UNE Center for 高清不卡福利 Humanities presents 鈥淎symmetrical Transparency: The 高清不卡福利 Politics of Risk Management鈥
In the post-9/11 world, our trips through airport security checkpoints have become more onerous, but most of us have accepted the TSA鈥檚 new measures as necessities for safe travel. But what if more is at stake than a few extra minutes of our time? What if by subjecting ourselves to increasingly invasive modes of scrutiny, we have ceded an important right 鈥 our sovereignty over our own bodies? And what about those of us unable to perform the cultural ideal of submission due to race, citizenship status, disability, age or religion?
To explore these and other concerns related to today鈥檚 security apparatus, the 高清不卡福利 of New England Center for 高清不卡福利 Humanities hosted scholar Rachel Carey Hall for a lecture titled 鈥淎symmetrical Transparency: The 高清不卡福利 Politics of Risk Management鈥 on Monday, November 28, 2016.
An associate professor of Communication and Rhetorical Studies at Syracuse 高清不卡福利, Hall argued that the aesthetics of transparency have been used to justify a discriminatory global politics of mobility. This idea serves as the thesis of her 2015 book The Transparent Traveler: The Performance and Culture of Airport Security.

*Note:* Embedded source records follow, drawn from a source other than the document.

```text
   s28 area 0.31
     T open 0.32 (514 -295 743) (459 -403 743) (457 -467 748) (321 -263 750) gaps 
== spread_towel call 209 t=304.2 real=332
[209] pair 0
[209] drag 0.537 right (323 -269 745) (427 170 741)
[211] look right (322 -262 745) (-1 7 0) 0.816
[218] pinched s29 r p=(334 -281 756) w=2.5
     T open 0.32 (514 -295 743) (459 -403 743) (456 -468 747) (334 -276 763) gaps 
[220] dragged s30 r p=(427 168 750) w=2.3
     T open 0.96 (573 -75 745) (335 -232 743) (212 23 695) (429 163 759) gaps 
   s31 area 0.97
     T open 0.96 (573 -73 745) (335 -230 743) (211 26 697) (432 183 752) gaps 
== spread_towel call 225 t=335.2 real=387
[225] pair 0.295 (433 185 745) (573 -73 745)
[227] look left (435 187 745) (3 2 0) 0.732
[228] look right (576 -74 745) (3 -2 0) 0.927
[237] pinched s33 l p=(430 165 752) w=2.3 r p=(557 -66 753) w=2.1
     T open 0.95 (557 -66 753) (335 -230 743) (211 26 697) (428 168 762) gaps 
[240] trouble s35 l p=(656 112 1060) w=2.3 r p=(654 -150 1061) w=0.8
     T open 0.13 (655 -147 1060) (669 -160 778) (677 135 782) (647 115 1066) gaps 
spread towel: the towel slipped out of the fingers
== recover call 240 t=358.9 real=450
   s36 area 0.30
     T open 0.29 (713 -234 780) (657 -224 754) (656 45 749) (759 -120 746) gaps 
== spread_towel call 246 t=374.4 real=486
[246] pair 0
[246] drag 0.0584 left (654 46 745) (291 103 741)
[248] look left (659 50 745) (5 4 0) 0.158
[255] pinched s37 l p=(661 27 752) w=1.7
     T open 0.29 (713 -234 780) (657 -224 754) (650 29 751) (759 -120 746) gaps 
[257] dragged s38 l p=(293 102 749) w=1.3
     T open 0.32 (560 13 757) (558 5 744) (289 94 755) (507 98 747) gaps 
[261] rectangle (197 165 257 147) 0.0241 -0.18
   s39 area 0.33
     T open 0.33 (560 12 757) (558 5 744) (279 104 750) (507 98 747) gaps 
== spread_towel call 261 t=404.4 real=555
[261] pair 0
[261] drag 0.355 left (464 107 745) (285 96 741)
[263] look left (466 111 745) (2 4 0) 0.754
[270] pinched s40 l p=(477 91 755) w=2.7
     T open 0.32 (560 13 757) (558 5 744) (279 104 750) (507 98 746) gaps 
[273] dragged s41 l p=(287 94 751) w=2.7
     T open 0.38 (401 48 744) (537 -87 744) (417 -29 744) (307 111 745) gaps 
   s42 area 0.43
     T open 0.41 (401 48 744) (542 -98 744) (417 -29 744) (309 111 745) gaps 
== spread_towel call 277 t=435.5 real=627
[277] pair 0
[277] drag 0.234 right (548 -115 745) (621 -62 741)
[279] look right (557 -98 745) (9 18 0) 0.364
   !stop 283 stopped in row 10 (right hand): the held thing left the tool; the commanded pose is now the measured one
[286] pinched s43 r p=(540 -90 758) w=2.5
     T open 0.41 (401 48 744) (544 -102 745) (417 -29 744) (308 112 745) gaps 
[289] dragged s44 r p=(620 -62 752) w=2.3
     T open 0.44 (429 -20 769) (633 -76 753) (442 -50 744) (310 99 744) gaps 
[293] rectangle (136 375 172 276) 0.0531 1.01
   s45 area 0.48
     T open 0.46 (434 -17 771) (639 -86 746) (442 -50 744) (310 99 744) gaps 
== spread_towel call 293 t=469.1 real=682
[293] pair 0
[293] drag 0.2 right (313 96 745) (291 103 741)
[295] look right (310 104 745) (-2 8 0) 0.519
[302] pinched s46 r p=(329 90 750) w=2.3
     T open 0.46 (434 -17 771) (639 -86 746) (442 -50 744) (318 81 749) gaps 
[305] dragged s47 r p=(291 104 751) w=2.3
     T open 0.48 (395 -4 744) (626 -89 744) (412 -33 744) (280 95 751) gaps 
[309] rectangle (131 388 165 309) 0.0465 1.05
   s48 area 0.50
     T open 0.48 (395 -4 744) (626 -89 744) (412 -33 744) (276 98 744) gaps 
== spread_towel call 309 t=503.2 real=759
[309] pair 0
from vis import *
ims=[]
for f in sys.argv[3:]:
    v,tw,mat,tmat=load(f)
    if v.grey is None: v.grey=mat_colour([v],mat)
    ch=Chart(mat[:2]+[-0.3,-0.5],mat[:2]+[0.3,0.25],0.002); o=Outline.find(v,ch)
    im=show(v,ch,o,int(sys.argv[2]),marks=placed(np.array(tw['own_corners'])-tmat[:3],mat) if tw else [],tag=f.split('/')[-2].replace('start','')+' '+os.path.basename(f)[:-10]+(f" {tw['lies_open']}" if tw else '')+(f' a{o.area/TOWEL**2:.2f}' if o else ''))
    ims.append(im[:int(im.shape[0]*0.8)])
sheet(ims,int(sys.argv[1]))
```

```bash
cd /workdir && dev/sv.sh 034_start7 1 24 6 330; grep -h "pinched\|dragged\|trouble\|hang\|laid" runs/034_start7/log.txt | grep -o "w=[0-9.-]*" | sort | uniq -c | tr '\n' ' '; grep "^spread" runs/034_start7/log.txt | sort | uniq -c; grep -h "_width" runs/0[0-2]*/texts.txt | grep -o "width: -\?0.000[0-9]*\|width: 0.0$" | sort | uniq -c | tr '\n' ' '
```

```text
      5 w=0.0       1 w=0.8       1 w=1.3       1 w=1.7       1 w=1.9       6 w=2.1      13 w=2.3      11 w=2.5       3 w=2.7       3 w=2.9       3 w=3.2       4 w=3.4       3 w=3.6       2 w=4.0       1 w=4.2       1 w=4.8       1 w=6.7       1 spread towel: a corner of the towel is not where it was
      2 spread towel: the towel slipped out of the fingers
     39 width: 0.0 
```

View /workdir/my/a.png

This event was the seventh lecture this fall at the Center for 高清不卡福利 Humanities. Since its founding in 2009 by UNE cultural studies scholar Anouar Majid, the Center has brought leading thinkers from around the globe to Portland to share their expertise with students and a diverse audience of community members. The lectures are free and open to the public, and streamed live online so that students at UNE鈥檚 campus in Tangier, Morocco, and people around the globe can watch them.